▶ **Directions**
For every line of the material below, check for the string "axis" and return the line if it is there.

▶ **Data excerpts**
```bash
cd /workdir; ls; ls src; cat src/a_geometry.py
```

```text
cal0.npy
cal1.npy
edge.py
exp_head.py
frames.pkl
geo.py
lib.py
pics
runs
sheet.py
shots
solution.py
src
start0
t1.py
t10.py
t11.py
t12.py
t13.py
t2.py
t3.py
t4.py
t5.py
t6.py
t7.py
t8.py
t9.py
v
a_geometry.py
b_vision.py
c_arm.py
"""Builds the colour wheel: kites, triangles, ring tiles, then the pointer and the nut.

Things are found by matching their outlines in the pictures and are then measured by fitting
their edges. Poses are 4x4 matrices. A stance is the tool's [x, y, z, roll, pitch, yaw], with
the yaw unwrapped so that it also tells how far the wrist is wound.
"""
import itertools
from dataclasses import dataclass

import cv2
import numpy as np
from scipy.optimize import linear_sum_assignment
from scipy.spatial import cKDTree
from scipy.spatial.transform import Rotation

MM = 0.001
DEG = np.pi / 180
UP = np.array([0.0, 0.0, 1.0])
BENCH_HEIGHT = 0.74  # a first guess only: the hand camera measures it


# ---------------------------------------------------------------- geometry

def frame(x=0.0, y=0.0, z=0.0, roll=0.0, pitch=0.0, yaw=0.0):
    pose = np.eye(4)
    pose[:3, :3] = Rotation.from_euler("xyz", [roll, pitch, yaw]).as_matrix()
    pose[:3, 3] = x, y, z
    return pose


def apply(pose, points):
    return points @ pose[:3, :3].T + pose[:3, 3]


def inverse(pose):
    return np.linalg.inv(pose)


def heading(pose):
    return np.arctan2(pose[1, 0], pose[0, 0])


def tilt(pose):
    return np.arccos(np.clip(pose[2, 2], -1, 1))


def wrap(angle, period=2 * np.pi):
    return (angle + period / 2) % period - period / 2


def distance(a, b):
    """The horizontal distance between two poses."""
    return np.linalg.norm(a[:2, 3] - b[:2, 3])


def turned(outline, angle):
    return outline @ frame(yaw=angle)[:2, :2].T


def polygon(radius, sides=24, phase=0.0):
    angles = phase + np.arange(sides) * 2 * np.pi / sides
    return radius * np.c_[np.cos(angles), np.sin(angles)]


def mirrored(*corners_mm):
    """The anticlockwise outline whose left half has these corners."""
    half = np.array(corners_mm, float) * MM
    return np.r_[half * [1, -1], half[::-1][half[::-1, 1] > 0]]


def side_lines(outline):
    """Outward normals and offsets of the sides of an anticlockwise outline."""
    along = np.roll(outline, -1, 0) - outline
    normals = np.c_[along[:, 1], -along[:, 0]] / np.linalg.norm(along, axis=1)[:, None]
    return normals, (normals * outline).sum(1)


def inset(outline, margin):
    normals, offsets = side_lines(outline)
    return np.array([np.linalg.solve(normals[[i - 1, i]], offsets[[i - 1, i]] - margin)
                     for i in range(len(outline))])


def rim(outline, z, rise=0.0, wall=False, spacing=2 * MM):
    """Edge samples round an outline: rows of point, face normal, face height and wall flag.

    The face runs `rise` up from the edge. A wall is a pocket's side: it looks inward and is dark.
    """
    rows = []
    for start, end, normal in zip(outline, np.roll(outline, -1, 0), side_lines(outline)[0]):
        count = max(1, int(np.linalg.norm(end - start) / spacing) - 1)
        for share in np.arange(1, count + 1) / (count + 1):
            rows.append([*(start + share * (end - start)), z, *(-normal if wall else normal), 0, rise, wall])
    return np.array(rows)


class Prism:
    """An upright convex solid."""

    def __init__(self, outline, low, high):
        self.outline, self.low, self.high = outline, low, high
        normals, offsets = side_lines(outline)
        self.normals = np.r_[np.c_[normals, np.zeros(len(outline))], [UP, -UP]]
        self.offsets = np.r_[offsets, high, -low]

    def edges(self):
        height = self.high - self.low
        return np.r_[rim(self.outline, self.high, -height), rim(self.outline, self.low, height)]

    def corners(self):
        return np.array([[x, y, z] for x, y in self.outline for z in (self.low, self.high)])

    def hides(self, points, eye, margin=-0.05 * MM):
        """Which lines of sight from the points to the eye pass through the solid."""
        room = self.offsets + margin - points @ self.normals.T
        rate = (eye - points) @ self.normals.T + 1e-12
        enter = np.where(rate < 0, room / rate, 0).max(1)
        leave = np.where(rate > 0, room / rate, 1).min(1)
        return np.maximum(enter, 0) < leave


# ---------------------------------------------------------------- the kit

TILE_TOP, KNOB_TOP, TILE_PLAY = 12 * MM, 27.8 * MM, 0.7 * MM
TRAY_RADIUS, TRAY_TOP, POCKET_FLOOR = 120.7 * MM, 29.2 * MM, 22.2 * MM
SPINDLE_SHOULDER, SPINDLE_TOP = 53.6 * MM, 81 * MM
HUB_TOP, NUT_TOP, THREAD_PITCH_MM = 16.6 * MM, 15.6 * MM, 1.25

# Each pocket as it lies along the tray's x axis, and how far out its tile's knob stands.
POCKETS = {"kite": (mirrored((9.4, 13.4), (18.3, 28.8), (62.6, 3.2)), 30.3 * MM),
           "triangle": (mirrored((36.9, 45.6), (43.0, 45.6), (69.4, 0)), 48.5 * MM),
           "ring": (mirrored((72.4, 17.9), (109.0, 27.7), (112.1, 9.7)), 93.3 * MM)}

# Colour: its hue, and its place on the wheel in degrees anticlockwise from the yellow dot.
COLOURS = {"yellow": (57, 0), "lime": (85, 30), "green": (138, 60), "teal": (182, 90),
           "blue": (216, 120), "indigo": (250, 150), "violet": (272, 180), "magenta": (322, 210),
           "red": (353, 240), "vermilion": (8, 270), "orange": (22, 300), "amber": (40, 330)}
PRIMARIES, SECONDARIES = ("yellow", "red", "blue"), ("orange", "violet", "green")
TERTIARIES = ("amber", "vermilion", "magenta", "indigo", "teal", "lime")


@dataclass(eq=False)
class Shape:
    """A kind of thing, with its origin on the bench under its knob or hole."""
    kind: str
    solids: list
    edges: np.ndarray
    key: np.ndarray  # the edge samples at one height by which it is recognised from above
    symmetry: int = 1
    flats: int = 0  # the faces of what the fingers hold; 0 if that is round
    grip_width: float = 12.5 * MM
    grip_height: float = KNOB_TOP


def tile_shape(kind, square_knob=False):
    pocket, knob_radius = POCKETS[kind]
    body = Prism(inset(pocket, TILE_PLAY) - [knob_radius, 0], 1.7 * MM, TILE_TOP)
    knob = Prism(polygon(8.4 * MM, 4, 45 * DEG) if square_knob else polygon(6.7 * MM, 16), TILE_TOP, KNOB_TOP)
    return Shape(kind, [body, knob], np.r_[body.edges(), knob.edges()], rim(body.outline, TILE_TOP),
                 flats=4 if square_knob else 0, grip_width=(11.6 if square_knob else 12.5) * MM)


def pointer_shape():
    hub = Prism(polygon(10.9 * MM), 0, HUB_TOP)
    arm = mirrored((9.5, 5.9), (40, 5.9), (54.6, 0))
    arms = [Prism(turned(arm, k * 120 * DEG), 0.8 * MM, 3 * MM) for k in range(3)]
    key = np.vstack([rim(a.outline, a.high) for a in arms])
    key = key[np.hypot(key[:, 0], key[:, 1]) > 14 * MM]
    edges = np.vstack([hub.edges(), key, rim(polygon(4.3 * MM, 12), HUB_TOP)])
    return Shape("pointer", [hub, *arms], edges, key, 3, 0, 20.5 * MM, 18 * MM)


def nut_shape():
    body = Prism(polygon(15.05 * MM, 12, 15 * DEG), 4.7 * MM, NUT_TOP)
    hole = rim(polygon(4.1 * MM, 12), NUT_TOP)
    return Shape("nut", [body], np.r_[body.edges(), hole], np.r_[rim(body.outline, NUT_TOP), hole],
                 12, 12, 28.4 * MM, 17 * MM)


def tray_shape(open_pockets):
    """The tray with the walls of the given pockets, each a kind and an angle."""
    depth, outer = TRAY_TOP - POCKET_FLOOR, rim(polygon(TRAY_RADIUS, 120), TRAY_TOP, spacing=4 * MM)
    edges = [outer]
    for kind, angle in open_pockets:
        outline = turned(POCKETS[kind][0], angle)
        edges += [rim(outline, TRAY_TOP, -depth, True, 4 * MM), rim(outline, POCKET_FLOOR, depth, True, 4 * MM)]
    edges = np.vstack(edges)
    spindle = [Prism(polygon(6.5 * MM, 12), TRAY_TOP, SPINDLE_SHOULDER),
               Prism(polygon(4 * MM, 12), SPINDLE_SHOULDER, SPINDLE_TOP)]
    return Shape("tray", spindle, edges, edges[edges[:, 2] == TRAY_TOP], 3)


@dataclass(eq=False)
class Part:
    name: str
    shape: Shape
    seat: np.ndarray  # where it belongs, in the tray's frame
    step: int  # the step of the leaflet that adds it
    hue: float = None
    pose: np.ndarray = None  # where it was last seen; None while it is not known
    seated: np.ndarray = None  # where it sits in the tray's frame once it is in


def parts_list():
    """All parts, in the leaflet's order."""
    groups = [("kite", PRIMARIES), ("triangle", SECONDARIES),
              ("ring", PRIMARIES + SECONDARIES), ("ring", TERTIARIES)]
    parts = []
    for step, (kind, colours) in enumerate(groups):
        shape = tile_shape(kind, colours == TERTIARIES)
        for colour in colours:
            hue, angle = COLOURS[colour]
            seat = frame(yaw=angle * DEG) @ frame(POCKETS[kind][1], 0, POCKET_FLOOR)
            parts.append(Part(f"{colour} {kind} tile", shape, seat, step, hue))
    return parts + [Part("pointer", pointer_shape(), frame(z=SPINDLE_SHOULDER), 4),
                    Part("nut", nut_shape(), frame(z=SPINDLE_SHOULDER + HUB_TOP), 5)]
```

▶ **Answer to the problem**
    normals = np.c_[along[:, 1], -along[:, 0]] / np.linalg.norm(along, axis=1)[:, None]
# Each pocket as it lies along the tray's x axis, and how far out its tile's knob stands.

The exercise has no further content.